Even if the change that GameStop means is not a risk to the financial system, it could encourage regulators to look for new rules, especially given the concerns of lawmakers who have already asked the SEC and others to resolve the situation. Sen. Elizabeth Warren, a Massachusetts Democrat, sent a letter to the SEC last week demanding that she respond with an explanation of how the agency will address market distortions.

“The commission should review recent market activities that affect GameStop and other companies and act to ensure that markets reflect real value, rather than the highly leveraged bets of wealthy traders or those who seek to inflict financial damage on those traders,” wrote Warren.

Securities lawyers said that much of the response will depend on what regulators determine that drove market volatility around GameStop, including the role that retail investors played, whether there was any market manipulation and whether there was adequate disclosure. by market participants – like Robinhood – who facilitated trading.

When it comes to market manipulation, James Angel, a professor of finance at McDonough School of Business at Georgetown University, said he expects the SEC to focus on the role, if any, of major investors like hedge funds in the movement of shares, as well as whether any high-frequency trading strategies have exacerbated the peak.

Angel said it is possible for high-frequency traders to engage in a strategy known as momentum ignition, which involves starting a series of trades with the intention of initiating a rapid movement in the price of a share.

“Any kind of order ignition negotiation designed to manipulate prices is the kind of thing we want them to investigate,” he said.

The role that retail investors have played will be more difficult to address. Many of the small investors who raised the GameStop price did so to “squeeze” hedge funds that bet on falling stock prices. They communicated their motivations in public, on chat forums and social media, did not hide their intention to harm investors on the other side of the deal and often boasted about losing money.

Barbara Roper, director of investor protection at the Consumer Federation of America, said policing this type of behavior will be more difficult for the SEC

“We are better at regulating professional market participants than finding out what to do when the investor population itself is driving this,” said Roper.

The SEC is likely to focus on Robinhood and other technology platforms that made the investment possible, including allowing investors to trade options – a financial product that appears to have exacerbated some of GameStop’s huge price swings. Options are essentially contracts that give the buyer the right to buy or sell a stock at a certain price at some point in the future. Such trading can be risky and disruptive, say market experts.

“The options trading rules are late for review,” said Roper. “It is assumed that there are safeguards that limit options trading to more sophisticated traders or, at least, make sure that investors understand the risks.

Instead, Robinhood and other platforms allowed any investor to buy options with the push of a button.

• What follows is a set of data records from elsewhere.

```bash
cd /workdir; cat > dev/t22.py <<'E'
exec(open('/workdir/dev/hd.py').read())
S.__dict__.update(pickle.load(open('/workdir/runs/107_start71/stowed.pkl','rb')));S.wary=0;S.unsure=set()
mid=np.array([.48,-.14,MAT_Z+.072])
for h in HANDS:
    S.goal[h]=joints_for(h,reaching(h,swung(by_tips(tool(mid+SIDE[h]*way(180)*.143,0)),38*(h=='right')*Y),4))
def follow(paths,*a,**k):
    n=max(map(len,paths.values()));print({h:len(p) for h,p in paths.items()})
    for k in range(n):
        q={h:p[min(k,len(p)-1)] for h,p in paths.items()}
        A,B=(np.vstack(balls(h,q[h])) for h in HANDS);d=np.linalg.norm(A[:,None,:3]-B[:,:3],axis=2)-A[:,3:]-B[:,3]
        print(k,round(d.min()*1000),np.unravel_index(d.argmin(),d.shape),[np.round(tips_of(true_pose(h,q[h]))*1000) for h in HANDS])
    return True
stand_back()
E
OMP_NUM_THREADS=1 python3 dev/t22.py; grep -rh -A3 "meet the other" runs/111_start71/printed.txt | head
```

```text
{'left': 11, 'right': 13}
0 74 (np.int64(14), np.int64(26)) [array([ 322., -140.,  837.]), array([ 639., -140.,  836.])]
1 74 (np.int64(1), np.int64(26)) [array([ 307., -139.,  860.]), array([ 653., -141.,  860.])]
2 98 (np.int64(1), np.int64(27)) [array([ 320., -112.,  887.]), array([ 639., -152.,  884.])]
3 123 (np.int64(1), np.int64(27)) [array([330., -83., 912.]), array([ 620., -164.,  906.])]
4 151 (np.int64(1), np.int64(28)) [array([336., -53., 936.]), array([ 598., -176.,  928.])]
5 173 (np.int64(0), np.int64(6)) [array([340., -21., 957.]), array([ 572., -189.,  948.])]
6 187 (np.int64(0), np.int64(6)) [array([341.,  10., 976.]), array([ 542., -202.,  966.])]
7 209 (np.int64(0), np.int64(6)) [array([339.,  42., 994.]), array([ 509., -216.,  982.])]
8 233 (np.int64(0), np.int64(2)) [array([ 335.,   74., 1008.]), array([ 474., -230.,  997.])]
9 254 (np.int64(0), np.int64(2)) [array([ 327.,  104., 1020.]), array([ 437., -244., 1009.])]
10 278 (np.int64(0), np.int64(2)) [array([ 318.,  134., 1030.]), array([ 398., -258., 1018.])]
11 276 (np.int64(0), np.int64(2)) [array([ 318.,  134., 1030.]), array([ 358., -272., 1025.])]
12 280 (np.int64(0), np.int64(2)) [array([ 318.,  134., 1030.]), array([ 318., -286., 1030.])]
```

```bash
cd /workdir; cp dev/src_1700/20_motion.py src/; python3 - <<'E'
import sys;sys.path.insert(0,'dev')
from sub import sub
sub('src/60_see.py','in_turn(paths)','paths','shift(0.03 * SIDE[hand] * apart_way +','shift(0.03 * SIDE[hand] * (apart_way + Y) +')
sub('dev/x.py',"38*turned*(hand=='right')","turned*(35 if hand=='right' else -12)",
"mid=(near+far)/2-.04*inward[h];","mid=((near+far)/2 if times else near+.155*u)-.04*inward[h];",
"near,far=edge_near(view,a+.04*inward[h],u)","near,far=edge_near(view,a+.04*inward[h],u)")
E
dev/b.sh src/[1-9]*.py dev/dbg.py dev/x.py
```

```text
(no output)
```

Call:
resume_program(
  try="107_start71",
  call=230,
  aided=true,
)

“The SEC is going to need a chance. My problem is that the problem is largely a problem of leverage and that leverage comes from trading options instead of individual stocks, “said James Cox, professor of securities at Duke University School of Law.” We may really need to think about whether there needs to be a limit to how many options a person can have and is able to execute. ”

[Read more about how options trading might be fueling a stock market bubble.]

In addition to the risks of options trading, the SEC can also focus on whether any of the incentives and marketing that attracted investors to new financial technology platforms has been misleading. Many companies, including Robinhood, have praised the “no-commission” investment, which many investors may have misinterpreted, said Dennis Kelleher, president of Better Markets.

“The reason why many of these people are in the trade arena is that they were induced to do so by a misleading claim that trade is ‘free’ and now many of them think that free money is falling everywhere,” said the Mr. Kelleher said. “The SEC must take the position that anyone who claims directly or indirectly that trading is free is false and misleading to a reasonable investor.”